Yo seguía con la boca abierta.

- Son cosas que te pueden pasar cuando tenés chicos.

El pelado nos tenía embobados. Para cada momento tenía una salida. Antes de irnos, Matias le preguntó en qué horarios está abierto el local.

- Cuando ustedes vengan, párense sobre el puente de los deseos y susurren en voz baja pero audible “quiero comprar y vengo con plata”. Eso será suficiente para que el ahumadero esté abierto.

El sarcasmo del tipo me había volado la peluca. Fue un gol atrás de otro. Me estaba dando de mi propia medicina y yo no sabía cómo responder. Por un momento imaginé al viejo como una proyección de mí mismo pero con una fineza mucho más sofisticada. Necesitaba salir de ahí para googlearlo y saber más. Por eso le preguntamos el nombre antes de irnos.

- Soy Alby Diner. Pero no como comida sino como comensal.

- Sí, es Diner, con una sola ene.

Fue la primera intervención de la flaca, que hasta ese momento se había escondido atrás de una repisa porque no podía más de la risa y fue justamente ahí que vio un cuadro donde estaba escrito el nombre del tipo, en un recorte periodístico.

El pelado flasheó y me felicitó por el nivel de inglés de mi hija. Dijo ser un Old Georgian egresado del St. George y empezó a hablar en inglés. A esa altura para mí era imposible descifrar si el tipo seguía tomándonos como blanco de sus primorosas ironías.

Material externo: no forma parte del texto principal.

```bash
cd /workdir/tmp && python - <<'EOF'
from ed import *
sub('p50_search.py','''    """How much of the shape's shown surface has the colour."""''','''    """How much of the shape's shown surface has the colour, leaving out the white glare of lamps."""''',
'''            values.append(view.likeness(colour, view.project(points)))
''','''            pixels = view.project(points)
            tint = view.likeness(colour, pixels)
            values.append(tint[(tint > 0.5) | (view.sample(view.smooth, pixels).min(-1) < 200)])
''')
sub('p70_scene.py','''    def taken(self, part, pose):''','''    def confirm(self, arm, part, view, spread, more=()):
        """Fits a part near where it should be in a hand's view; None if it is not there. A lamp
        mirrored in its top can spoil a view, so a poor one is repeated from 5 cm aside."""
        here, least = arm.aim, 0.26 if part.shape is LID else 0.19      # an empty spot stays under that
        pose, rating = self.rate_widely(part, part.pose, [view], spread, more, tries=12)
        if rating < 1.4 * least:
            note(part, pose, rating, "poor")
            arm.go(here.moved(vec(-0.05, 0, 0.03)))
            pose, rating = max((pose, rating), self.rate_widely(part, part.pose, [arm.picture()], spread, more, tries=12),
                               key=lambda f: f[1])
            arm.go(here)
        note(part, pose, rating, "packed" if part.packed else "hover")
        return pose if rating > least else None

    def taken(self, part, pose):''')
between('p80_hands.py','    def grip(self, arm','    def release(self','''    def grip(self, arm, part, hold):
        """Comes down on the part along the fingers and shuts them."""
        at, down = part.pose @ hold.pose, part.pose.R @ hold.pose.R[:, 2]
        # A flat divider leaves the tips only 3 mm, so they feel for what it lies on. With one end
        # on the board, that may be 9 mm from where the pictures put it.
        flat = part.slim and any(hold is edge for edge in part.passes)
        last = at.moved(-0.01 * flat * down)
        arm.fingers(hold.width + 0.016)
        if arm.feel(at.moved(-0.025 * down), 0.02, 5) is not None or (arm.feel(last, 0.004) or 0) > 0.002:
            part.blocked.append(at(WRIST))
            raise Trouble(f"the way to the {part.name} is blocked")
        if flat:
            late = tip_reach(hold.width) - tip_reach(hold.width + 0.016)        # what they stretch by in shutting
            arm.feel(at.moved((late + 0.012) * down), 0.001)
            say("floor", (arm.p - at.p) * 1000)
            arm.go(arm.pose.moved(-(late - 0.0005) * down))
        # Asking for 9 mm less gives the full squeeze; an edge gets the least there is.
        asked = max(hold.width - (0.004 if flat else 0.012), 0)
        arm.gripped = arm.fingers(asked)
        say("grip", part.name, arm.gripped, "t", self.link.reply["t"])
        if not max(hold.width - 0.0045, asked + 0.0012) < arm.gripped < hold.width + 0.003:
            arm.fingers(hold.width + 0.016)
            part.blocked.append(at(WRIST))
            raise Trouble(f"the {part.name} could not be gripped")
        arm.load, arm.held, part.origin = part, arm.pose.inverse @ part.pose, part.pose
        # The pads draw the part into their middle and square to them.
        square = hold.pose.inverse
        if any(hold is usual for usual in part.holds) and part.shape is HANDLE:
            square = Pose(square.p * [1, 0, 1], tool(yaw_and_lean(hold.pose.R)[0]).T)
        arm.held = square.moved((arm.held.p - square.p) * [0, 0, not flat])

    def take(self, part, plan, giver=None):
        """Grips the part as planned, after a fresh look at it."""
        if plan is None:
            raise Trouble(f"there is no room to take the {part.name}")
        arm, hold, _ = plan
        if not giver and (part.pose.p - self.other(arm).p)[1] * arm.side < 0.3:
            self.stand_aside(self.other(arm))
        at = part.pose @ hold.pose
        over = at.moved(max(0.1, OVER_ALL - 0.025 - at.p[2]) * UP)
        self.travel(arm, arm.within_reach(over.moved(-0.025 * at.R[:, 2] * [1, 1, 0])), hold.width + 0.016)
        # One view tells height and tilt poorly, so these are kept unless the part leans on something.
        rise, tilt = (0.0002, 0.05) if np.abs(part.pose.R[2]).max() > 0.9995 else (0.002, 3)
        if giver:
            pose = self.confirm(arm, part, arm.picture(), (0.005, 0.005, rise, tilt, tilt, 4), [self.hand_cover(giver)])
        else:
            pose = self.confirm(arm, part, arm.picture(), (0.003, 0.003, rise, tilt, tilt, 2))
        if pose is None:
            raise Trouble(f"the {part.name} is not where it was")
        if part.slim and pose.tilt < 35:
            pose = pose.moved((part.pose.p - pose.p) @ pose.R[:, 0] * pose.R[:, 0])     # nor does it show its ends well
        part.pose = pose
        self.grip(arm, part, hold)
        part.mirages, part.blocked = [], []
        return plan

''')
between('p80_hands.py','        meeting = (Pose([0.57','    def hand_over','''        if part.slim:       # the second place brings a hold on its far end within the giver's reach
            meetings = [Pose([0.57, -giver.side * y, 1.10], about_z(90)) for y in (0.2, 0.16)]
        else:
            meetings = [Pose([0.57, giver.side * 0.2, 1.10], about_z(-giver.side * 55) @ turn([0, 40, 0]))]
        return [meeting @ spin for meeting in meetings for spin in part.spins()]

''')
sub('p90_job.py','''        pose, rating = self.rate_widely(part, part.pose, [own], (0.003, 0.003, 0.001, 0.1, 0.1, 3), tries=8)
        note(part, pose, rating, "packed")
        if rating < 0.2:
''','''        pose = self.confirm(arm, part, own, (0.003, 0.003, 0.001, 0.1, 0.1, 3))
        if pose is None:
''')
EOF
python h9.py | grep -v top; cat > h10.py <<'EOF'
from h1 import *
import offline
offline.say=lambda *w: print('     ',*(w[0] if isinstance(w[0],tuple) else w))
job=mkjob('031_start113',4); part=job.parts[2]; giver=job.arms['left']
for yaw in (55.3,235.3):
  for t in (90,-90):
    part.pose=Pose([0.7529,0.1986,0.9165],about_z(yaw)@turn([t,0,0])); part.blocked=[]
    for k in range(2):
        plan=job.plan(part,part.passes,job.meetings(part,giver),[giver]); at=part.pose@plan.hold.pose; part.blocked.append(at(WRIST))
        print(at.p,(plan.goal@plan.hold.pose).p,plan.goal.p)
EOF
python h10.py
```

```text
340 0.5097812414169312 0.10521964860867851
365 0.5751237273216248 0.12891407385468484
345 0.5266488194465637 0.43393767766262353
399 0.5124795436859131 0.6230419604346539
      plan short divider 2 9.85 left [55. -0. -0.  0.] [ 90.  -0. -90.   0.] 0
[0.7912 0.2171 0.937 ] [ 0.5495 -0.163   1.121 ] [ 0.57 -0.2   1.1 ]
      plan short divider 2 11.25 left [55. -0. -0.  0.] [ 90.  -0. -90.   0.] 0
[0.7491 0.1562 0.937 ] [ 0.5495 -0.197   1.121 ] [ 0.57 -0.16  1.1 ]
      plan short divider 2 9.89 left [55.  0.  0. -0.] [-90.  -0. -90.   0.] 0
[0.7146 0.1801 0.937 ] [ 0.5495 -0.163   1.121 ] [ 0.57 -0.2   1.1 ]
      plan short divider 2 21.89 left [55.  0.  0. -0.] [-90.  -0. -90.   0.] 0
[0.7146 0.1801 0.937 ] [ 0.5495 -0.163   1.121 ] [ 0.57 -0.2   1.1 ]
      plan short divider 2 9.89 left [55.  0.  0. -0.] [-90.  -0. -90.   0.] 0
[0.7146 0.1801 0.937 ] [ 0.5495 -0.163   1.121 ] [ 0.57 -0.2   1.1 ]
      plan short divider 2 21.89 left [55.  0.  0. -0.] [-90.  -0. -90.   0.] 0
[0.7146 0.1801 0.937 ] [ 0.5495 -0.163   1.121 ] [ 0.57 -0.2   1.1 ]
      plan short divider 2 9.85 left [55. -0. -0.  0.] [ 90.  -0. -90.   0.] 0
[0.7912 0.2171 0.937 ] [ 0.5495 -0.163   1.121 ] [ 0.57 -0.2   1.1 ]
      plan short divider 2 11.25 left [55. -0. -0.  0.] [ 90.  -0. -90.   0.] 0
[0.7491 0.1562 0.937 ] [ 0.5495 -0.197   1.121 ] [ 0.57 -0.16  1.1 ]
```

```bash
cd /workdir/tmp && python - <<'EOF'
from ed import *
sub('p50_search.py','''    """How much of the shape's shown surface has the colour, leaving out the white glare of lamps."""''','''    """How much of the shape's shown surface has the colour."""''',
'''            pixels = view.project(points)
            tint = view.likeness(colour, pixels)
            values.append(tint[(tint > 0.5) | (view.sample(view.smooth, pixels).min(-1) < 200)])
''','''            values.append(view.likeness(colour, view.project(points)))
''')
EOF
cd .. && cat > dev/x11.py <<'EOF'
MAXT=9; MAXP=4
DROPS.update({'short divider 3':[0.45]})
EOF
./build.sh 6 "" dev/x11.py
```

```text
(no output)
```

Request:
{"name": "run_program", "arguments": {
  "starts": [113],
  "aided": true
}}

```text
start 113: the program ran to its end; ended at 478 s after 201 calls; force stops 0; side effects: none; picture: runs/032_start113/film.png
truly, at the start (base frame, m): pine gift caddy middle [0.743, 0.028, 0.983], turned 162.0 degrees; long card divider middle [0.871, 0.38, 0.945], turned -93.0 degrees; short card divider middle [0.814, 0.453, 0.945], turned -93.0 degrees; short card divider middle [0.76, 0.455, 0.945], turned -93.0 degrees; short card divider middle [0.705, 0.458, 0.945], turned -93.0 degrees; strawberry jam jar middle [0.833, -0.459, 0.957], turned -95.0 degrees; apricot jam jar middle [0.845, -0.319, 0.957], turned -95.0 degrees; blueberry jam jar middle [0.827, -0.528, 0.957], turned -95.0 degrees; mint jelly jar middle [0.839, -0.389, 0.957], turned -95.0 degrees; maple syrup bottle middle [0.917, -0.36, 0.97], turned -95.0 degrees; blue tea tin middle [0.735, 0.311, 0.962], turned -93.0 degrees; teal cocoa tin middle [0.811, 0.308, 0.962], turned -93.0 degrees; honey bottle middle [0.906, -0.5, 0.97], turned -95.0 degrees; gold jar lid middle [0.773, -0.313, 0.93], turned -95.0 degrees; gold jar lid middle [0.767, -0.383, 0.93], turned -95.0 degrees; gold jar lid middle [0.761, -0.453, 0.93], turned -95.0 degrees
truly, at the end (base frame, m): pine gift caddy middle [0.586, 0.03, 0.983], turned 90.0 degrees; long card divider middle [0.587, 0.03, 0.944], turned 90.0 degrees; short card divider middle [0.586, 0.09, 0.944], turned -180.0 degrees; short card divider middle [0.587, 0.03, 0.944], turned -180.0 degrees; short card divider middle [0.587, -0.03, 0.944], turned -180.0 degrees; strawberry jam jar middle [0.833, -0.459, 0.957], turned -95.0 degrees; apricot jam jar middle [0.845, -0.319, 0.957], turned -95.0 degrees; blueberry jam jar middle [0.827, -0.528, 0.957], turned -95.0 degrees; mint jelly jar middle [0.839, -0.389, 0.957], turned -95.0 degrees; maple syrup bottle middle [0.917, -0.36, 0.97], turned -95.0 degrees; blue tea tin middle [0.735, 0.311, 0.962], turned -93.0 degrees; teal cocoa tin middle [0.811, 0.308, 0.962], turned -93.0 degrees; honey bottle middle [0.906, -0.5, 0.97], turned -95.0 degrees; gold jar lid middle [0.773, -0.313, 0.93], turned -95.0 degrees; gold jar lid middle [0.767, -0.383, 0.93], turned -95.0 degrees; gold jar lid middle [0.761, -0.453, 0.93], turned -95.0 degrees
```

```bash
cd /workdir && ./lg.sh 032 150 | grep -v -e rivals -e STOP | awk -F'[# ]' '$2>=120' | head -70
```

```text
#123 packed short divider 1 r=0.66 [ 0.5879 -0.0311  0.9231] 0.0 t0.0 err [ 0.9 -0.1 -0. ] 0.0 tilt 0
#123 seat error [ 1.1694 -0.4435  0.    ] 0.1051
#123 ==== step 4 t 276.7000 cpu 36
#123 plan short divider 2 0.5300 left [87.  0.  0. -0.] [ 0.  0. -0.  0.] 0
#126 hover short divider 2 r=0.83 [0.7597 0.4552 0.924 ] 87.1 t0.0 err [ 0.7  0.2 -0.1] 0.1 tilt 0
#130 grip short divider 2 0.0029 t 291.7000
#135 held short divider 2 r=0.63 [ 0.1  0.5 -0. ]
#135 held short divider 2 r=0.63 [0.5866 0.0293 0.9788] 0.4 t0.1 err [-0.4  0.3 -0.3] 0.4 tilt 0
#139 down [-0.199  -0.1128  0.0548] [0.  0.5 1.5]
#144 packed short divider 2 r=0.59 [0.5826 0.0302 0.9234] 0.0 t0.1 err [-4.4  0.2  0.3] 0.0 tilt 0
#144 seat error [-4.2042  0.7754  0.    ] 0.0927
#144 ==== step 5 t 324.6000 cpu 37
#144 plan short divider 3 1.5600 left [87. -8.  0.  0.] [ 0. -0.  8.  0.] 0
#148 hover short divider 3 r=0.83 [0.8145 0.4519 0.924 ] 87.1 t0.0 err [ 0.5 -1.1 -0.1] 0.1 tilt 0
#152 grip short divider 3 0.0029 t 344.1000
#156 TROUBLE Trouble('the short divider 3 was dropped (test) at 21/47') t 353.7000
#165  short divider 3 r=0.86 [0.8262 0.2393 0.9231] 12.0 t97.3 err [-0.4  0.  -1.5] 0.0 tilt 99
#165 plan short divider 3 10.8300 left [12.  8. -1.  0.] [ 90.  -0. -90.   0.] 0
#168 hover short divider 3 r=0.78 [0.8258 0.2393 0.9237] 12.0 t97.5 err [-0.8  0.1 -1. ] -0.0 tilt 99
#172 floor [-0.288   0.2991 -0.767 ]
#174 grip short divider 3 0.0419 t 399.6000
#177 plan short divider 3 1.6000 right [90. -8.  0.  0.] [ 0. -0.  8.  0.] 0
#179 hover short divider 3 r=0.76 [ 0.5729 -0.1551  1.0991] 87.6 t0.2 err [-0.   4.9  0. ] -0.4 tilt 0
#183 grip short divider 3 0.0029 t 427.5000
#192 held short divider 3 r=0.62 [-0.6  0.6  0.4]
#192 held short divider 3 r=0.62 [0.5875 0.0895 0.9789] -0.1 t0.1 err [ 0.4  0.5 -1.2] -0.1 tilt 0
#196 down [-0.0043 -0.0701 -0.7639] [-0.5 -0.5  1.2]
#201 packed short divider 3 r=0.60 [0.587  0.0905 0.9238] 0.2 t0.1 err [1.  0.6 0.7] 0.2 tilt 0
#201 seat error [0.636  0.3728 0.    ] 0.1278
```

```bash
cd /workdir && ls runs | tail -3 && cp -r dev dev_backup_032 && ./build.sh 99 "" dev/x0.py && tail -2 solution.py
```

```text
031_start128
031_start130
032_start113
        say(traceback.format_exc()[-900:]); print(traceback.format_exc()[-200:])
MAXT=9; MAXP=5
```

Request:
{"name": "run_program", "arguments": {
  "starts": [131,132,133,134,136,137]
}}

Por supuesto que le hice google apenas encontré conexión de internet. Parece que el tipo hace cincuenta años que es periodista de radio y televisión y hasta ganó un Martín Fierro por su programa de gastronomía.

El queso de oveja ahumado todavía no lo probé. Pero no esperen a que les diga que está bueno para visitar el ahumadero si se dan una vuelta por La Cumbre. El pelado les garpa la visita.







 












1 comentario:

  1. Felicitaciones por la excelente narrativa!!
    La Cumbre los espera.
    (Soy la esposa del pelado del Ahumadero de La Cumbre. Mil gracias por visitarnos!)